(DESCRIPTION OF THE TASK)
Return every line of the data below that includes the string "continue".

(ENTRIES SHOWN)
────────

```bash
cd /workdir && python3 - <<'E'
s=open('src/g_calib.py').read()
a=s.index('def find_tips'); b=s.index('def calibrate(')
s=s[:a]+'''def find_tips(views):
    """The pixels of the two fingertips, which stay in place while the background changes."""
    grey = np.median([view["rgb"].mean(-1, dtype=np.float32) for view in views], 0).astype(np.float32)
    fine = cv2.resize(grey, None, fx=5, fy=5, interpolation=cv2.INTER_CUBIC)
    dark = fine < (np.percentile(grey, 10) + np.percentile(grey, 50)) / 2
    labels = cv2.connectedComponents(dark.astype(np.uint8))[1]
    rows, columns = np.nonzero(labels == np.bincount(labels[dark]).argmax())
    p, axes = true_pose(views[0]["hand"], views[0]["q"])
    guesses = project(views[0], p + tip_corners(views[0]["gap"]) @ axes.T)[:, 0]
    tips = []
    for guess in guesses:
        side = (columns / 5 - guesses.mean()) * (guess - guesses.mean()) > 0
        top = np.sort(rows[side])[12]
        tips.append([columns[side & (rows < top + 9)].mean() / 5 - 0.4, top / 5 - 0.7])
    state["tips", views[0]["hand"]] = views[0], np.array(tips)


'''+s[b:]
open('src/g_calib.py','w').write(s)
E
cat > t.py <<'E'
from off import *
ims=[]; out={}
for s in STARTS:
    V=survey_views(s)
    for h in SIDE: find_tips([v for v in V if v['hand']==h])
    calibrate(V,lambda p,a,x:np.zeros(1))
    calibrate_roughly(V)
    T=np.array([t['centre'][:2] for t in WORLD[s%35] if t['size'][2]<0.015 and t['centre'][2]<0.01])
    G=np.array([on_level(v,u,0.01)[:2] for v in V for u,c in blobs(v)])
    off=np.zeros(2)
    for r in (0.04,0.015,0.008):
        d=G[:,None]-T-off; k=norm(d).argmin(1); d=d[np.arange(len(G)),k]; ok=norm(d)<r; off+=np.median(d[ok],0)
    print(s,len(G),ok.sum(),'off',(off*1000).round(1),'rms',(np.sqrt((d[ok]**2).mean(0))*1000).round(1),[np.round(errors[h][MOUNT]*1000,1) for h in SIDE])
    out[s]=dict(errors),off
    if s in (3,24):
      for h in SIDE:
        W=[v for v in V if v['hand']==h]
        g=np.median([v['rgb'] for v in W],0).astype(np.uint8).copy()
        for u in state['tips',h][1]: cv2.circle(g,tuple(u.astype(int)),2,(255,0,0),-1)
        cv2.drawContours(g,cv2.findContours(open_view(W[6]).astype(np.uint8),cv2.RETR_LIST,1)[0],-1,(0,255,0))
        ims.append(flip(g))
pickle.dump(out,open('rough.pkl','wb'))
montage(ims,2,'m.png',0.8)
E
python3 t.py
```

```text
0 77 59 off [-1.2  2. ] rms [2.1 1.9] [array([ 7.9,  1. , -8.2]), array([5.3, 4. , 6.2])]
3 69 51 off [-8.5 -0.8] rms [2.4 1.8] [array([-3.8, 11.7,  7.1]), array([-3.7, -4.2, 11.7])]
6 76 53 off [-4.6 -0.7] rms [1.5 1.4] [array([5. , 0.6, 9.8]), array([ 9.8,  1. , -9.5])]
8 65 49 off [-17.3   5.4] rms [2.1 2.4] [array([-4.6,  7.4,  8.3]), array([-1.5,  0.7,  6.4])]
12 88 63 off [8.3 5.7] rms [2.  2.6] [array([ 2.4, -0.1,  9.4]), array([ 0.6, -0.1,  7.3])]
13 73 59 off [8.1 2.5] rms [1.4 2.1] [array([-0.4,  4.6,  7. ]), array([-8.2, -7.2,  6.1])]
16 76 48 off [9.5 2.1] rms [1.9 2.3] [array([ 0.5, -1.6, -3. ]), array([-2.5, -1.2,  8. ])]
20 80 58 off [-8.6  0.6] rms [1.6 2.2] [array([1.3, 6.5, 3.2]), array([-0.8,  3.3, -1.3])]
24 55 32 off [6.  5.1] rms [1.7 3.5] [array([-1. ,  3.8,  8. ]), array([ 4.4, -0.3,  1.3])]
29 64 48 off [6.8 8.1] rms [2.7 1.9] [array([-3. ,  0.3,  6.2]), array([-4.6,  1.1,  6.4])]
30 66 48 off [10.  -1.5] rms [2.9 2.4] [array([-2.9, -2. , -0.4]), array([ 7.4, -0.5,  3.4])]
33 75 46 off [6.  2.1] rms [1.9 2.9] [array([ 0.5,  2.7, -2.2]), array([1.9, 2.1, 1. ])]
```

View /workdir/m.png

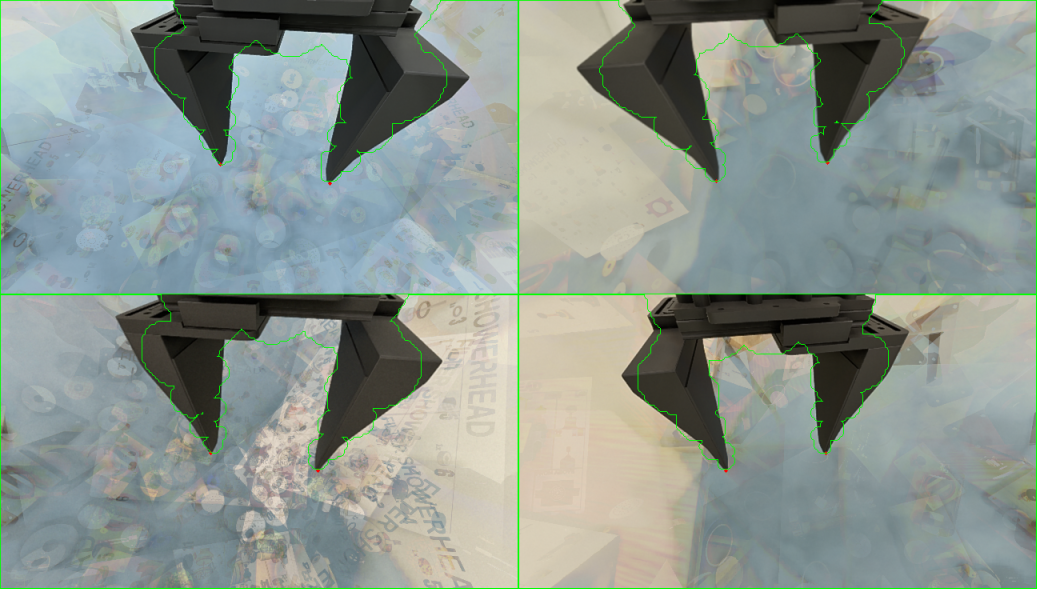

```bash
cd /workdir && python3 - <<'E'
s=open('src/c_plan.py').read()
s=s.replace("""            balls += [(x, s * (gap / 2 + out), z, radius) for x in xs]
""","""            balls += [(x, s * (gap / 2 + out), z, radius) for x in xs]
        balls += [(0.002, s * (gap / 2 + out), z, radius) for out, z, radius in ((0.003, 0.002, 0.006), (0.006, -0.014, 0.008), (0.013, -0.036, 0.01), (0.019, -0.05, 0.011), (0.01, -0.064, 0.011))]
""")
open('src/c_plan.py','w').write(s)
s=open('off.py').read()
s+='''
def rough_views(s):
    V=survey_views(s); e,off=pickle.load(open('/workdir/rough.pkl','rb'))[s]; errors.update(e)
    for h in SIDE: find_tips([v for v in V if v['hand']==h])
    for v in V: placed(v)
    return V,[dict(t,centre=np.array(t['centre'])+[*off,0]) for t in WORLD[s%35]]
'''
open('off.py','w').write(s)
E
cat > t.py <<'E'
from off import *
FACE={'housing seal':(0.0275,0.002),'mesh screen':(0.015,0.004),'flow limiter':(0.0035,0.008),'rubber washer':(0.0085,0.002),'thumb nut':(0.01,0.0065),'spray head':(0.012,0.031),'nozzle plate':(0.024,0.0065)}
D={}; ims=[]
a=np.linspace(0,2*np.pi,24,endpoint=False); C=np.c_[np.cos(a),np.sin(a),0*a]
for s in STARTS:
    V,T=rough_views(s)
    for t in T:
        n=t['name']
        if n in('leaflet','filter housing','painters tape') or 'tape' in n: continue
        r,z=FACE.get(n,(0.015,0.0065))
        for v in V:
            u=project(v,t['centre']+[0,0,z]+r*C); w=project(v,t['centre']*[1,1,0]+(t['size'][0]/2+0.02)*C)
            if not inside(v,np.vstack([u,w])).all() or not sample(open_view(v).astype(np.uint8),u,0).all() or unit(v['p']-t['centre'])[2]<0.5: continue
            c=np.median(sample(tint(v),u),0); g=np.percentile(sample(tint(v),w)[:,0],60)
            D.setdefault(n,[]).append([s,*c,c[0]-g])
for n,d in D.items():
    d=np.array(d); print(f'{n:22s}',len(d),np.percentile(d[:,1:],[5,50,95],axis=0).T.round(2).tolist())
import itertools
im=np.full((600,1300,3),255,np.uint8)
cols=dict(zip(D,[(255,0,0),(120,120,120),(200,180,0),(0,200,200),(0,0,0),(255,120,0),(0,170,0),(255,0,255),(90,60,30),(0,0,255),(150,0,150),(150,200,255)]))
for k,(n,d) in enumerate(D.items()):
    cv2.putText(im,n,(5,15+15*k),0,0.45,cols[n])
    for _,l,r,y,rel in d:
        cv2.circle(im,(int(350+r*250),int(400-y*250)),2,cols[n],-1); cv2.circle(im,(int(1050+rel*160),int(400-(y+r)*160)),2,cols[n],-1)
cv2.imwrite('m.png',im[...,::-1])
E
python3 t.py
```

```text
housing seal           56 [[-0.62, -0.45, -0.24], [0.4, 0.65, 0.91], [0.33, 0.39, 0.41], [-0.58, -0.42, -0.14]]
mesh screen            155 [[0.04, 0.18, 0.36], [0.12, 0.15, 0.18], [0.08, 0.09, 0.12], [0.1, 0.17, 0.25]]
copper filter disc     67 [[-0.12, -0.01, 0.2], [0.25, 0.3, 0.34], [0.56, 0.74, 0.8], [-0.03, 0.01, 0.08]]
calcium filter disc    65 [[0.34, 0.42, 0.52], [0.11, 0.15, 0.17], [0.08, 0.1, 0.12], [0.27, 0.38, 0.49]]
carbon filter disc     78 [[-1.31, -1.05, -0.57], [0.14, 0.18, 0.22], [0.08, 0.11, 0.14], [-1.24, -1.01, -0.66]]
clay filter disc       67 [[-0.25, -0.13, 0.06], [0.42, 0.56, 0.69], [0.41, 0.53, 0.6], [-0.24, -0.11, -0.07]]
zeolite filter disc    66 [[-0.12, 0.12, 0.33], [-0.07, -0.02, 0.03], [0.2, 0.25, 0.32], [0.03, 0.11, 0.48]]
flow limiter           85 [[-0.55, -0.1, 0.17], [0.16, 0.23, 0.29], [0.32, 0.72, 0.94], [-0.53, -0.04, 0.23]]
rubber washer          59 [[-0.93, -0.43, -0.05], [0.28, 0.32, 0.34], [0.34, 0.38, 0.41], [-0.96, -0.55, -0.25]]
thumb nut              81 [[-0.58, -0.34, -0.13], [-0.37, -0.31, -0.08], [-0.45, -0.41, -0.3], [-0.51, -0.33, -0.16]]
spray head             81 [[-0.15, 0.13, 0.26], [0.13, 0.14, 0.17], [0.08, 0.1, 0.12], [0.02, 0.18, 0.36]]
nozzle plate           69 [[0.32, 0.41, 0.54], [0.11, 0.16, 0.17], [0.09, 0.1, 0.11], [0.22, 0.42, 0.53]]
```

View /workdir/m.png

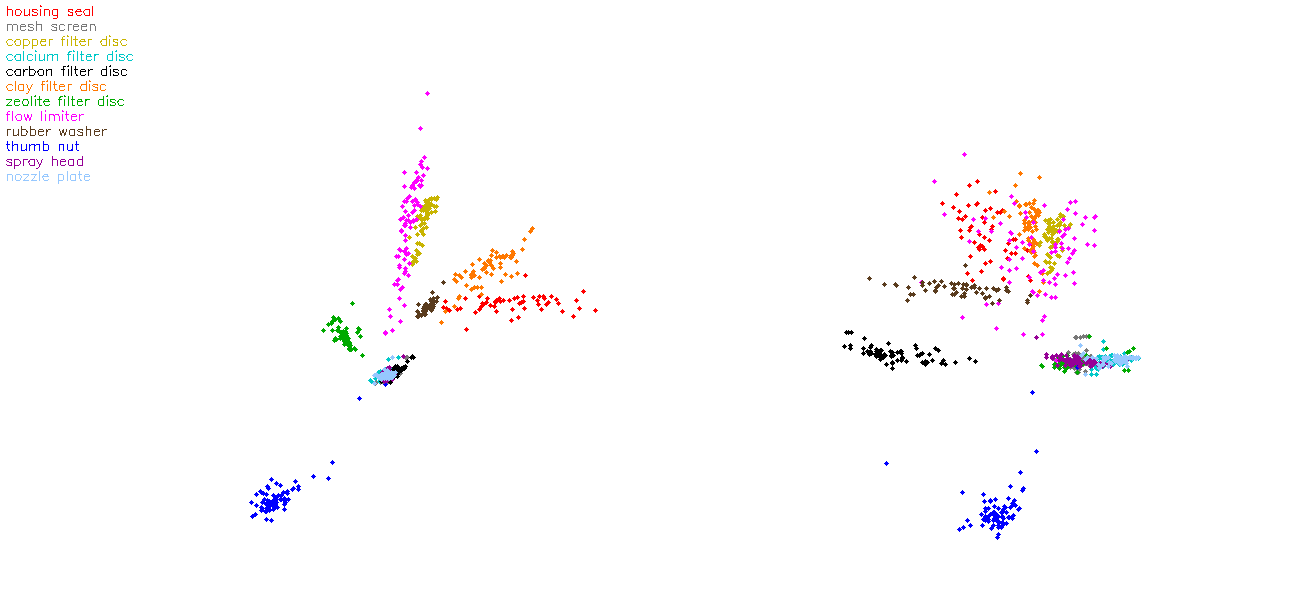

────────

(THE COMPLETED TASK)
        if n in('leaflet','filter housing','painters tape') or 'tape' in n: continue
            if not inside(v,np.vstack([u,w])).all() or not sample(open_view(v).astype(np.uint8),u,0).all() or unit(v['p']-t['centre'])[2]<0.5: continue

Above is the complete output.